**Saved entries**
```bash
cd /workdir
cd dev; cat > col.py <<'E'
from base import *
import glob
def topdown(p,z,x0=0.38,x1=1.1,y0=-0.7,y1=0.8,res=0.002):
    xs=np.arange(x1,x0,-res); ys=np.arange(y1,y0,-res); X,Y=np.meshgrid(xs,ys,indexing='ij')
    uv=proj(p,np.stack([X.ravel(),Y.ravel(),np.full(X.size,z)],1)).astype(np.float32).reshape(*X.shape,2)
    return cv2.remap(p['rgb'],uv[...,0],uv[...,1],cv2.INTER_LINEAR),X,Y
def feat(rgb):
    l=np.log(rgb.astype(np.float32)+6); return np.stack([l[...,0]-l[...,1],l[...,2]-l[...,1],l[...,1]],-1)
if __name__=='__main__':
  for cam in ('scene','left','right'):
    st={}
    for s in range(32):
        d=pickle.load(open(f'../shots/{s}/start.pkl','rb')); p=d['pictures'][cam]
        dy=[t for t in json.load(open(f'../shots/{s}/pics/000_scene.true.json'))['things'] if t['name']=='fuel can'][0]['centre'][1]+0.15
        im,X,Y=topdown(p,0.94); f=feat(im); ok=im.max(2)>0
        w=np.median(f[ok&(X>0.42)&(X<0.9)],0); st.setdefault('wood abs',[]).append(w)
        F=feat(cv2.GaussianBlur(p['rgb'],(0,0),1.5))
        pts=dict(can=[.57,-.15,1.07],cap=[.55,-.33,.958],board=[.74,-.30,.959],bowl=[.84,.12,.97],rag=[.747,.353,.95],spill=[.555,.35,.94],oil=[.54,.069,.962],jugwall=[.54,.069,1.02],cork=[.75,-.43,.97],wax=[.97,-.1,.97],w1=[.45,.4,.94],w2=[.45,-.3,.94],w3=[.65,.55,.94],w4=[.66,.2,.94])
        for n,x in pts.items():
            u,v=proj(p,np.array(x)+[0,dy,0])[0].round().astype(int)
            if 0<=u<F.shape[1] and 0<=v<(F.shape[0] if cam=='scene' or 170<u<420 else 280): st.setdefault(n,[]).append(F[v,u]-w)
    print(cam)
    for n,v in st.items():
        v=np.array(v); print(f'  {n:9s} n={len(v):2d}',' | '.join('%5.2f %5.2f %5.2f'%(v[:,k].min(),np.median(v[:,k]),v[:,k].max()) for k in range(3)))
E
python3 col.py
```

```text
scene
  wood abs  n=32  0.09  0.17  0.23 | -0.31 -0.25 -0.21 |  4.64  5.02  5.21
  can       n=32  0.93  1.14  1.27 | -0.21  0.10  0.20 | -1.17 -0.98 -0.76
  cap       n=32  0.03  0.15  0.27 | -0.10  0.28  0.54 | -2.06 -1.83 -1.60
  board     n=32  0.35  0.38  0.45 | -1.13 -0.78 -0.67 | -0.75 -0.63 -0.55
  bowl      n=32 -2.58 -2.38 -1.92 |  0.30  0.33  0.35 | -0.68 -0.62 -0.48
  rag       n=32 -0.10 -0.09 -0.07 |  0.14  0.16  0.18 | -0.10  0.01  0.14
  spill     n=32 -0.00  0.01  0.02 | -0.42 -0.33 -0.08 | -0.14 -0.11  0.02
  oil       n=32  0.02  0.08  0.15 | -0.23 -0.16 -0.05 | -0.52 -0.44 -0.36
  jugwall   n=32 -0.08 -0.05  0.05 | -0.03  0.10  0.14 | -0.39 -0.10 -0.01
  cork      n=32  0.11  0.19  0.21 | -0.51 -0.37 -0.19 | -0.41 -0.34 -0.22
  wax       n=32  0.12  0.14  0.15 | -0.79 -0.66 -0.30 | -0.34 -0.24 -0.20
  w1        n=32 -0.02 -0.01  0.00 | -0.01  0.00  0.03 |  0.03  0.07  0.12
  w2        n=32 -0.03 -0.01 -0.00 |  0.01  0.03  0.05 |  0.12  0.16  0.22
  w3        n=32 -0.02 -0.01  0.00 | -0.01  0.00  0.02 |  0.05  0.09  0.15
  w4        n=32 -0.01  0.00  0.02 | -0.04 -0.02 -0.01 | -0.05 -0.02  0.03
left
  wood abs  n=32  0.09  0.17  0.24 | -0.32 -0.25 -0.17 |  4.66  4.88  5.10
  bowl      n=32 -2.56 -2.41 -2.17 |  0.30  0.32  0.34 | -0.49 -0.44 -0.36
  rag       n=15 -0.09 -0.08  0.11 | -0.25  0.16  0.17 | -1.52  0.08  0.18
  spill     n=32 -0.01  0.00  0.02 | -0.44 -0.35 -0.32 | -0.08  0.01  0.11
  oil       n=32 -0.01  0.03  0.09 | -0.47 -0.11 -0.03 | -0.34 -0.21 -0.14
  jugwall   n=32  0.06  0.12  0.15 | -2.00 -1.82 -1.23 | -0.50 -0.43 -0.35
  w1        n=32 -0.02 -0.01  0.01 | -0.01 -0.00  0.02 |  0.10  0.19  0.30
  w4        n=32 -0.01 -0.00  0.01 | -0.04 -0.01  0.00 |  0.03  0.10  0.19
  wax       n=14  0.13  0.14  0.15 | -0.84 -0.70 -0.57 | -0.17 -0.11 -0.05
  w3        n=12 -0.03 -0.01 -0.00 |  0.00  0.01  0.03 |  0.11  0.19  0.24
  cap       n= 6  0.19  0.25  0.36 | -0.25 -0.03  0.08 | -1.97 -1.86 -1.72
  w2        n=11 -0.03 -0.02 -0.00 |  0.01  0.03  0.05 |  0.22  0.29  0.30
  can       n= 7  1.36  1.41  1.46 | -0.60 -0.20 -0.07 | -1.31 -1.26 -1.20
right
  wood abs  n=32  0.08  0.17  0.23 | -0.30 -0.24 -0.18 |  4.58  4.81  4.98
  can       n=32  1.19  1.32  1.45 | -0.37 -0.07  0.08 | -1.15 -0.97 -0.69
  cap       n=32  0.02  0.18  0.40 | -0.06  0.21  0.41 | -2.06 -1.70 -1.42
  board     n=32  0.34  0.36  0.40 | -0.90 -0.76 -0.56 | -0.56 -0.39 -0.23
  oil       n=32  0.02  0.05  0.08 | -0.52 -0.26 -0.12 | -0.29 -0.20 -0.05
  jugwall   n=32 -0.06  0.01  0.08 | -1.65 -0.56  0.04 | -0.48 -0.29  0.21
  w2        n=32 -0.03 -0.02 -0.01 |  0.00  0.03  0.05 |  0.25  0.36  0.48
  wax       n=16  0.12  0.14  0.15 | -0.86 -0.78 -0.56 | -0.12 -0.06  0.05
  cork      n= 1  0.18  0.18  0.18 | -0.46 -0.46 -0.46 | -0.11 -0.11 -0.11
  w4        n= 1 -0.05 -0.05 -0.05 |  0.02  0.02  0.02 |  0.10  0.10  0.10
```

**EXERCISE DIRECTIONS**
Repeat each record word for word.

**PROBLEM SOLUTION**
```bash
cd /workdir
cd dev; cat > col.py <<'E'
from base import *
import glob
def topdown(p,z,x0=0.38,x1=1.1,y0=-0.7,y1=0.8,res=0.002):
    xs=np.arange(x1,x0,-res); ys=np.arange(y1,y0,-res); X,Y=np.meshgrid(xs,ys,indexing='ij')
    uv=proj(p,np.stack([X.ravel(),Y.ravel(),np.full(X.size,z)],1)).astype(np.float32).reshape(*X.shape,2)
    return cv2.remap(p['rgb'],uv[...,0],uv[...,1],cv2.INTER_LINEAR),X,Y
def feat(rgb):
    l=np.log(rgb.astype(np.float32)+6); return np.stack([l[...,0]-l[...,1],l[...,2]-l[...,1],l[...,1]],-1)
if __name__=='__main__':
  for cam in ('scene','left','right'):
    st={}
    for s in range(32):
        d=pickle.load(open(f'../shots/{s}/start.pkl','rb')); p=d['pictures'][cam]
        dy=[t for t in json.load(open(f'../shots/{s}/pics/000_scene.true.json'))['things'] if t['name']=='fuel can'][0]['centre'][1]+0.15
        im,X,Y=topdown(p,0.94); f=feat(im); ok=im.max(2)>0
        w=np.median(f[ok&(X>0.42)&(X<0.9)],0); st.setdefault('wood abs',[]).append(w)
        F=feat(cv2.GaussianBlur(p['rgb'],(0,0),1.5))
        pts=dict(can=[.57,-.15,1.07],cap=[.55,-.33,.958],board=[.74,-.30,.959],bowl=[.84,.12,.97],rag=[.747,.353,.95],spill=[.555,.35,.94],oil=[.54,.069,.962],jugwall=[.54,.069,1.02],cork=[.75,-.43,.97],wax=[.97,-.1,.97],w1=[.45,.4,.94],w2=[.45,-.3,.94],w3=[.65,.55,.94],w4=[.66,.2,.94])
        for n,x in pts.items():
            u,v=proj(p,np.array(x)+[0,dy,0])[0].round().astype(int)
            if 0<=u<F.shape[1] and 0<=v<(F.shape[0] if cam=='scene' or 170<u<420 else 280): st.setdefault(n,[]).append(F[v,u]-w)
    print(cam)
    for n,v in st.items():
        v=np.array(v); print(f'  {n:9s} n={len(v):2d}',' | '.join('%5.2f %5.2f %5.2f'%(v[:,k].min(),np.median(v[:,k]),v[:,k].max()) for k in range(3)))
E
python3 col.py
```

```text
scene
  wood abs  n=32  0.09  0.17  0.23 | -0.31 -0.25 -0.21 |  4.64  5.02  5.21
  can       n=32  0.93  1.14  1.27 | -0.21  0.10  0.20 | -1.17 -0.98 -0.76
  cap       n=32  0.03  0.15  0.27 | -0.10  0.28  0.54 | -2.06 -1.83 -1.60
  board     n=32  0.35  0.38  0.45 | -1.13 -0.78 -0.67 | -0.75 -0.63 -0.55
  bowl      n=32 -2.58 -2.38 -1.92 |  0.30  0.33  0.35 | -0.68 -0.62 -0.48
  rag       n=32 -0.10 -0.09 -0.07 |  0.14  0.16  0.18 | -0.10  0.01  0.14
  spill     n=32 -0.00  0.01  0.02 | -0.42 -0.33 -0.08 | -0.14 -0.11  0.02
  oil       n=32  0.02  0.08  0.15 | -0.23 -0.16 -0.05 | -0.52 -0.44 -0.36
  jugwall   n=32 -0.08 -0.05  0.05 | -0.03  0.10  0.14 | -0.39 -0.10 -0.01
  cork      n=32  0.11  0.19  0.21 | -0.51 -0.37 -0.19 | -0.41 -0.34 -0.22
  wax       n=32  0.12  0.14  0.15 | -0.79 -0.66 -0.30 | -0.34 -0.24 -0.20
  w1        n=32 -0.02 -0.01  0.00 | -0.01  0.00  0.03 |  0.03  0.07  0.12
  w2        n=32 -0.03 -0.01 -0.00 |  0.01  0.03  0.05 |  0.12  0.16  0.22
  w3        n=32 -0.02 -0.01  0.00 | -0.01  0.00  0.02 |  0.05  0.09  0.15
  w4        n=32 -0.01  0.00  0.02 | -0.04 -0.02 -0.01 | -0.05 -0.02  0.03
left
  wood abs  n=32  0.09  0.17  0.24 | -0.32 -0.25 -0.17 |  4.66  4.88  5.10
  bowl      n=32 -2.56 -2.41 -2.17 |  0.30  0.32  0.34 | -0.49 -0.44 -0.36
  rag       n=15 -0.09 -0.08  0.11 | -0.25  0.16  0.17 | -1.52  0.08  0.18
  spill     n=32 -0.01  0.00  0.02 | -0.44 -0.35 -0.32 | -0.08  0.01  0.11
  oil       n=32 -0.01  0.03  0.09 | -0.47 -0.11 -0.03 | -0.34 -0.21 -0.14
  jugwall   n=32  0.06  0.12  0.15 | -2.00 -1.82 -1.23 | -0.50 -0.43 -0.35
  w1        n=32 -0.02 -0.01  0.01 | -0.01 -0.00  0.02 |  0.10  0.19  0.30
  w4        n=32 -0.01 -0.00  0.01 | -0.04 -0.01  0.00 |  0.03  0.10  0.19
  wax       n=14  0.13  0.14  0.15 | -0.84 -0.70 -0.57 | -0.17 -0.11 -0.05
  w3        n=12 -0.03 -0.01 -0.00 |  0.00  0.01  0.03 |  0.11  0.19  0.24
  cap       n= 6  0.19  0.25  0.36 | -0.25 -0.03  0.08 | -1.97 -1.86 -1.72
  w2        n=11 -0.03 -0.02 -0.00 |  0.01  0.03  0.05 |  0.22  0.29  0.30
  can       n= 7  1.36  1.41  1.46 | -0.60 -0.20 -0.07 | -1.31 -1.26 -1.20
right
  wood abs  n=32  0.08  0.17  0.23 | -0.30 -0.24 -0.18 |  4.58  4.81  4.98
  can       n=32  1.19  1.32  1.45 | -0.37 -0.07  0.08 | -1.15 -0.97 -0.69
  cap       n=32  0.02  0.18  0.40 | -0.06  0.21  0.41 | -2.06 -1.70 -1.42
  board     n=32  0.34  0.36  0.40 | -0.90 -0.76 -0.56 | -0.56 -0.39 -0.23
  oil       n=32  0.02  0.05  0.08 | -0.52 -0.26 -0.12 | -0.29 -0.20 -0.05
  jugwall   n=32 -0.06  0.01  0.08 | -1.65 -0.56  0.04 | -0.48 -0.29  0.21
  w2        n=32 -0.03 -0.02 -0.01 |  0.00  0.03  0.05 |  0.25  0.36  0.48
  wax       n=16  0.12  0.14  0.15 | -0.86 -0.78 -0.56 | -0.12 -0.06  0.05
  cork      n= 1  0.18  0.18  0.18 | -0.46 -0.46 -0.46 | -0.11 -0.11 -0.11
  w4        n= 1 -0.05 -0.05 -0.05 |  0.02  0.02  0.02 |  0.10  0.10  0.10
```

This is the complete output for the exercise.